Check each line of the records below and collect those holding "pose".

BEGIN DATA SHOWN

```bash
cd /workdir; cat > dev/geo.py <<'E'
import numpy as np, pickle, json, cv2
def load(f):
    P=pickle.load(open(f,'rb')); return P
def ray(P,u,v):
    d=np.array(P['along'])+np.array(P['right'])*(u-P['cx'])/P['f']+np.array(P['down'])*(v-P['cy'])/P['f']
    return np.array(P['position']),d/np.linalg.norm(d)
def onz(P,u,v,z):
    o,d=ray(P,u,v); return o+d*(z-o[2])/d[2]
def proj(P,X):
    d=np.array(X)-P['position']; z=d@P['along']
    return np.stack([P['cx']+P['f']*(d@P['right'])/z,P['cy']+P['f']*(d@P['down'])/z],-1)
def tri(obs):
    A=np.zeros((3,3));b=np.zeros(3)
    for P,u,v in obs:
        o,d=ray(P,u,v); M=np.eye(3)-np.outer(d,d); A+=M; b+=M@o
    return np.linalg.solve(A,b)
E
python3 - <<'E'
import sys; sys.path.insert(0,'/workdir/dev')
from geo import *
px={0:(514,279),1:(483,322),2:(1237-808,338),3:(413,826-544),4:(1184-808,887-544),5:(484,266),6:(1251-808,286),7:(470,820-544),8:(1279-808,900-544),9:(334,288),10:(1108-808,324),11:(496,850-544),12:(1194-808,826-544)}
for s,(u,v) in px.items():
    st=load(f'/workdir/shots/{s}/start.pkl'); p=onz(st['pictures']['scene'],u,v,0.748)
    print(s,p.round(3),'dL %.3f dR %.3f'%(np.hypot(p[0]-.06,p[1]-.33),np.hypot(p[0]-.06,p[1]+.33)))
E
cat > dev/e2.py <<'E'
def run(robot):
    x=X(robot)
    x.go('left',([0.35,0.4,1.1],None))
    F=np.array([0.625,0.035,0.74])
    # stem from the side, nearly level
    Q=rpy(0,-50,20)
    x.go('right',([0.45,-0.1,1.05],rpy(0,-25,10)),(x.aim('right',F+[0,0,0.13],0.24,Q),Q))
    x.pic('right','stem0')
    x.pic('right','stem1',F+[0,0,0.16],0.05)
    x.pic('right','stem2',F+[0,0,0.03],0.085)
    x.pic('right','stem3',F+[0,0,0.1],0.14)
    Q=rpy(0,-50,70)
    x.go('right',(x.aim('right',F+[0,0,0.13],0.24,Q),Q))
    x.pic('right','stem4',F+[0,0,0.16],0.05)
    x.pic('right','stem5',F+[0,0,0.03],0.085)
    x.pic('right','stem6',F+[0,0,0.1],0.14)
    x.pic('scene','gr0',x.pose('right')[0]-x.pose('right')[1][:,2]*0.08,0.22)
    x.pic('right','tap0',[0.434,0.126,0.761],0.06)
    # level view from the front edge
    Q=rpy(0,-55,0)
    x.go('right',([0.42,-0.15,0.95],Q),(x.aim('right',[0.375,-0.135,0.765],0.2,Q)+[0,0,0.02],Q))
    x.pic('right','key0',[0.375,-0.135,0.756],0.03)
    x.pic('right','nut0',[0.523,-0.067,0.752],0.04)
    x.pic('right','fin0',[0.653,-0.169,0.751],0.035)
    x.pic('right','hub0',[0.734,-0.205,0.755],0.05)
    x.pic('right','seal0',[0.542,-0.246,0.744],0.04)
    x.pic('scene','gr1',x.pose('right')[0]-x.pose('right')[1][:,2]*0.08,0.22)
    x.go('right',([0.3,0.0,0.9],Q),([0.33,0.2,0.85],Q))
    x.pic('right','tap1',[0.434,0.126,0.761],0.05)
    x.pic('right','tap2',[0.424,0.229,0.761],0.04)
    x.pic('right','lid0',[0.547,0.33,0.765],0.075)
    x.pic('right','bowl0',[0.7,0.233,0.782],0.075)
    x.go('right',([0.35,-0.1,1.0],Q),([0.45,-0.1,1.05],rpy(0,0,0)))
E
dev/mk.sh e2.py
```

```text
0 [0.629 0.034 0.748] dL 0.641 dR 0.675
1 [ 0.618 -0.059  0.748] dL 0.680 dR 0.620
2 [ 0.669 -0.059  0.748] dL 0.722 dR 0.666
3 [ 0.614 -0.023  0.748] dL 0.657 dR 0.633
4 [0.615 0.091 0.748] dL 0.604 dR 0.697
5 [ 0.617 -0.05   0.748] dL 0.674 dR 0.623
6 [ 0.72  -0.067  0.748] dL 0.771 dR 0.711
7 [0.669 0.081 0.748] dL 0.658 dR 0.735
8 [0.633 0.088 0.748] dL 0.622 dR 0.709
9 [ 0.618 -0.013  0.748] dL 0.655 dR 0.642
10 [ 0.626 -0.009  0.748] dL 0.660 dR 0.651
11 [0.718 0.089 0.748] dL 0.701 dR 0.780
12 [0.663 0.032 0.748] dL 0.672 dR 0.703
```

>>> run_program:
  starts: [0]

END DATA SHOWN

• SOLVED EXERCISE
    x.pic('scene','gr0',x.pose('right')[0]-x.pose('right')[1][:,2]*0.08,0.22)
    x.pic('scene','gr1',x.pose('right')[0]-x.pose('right')[1][:,2]*0.08,0.22)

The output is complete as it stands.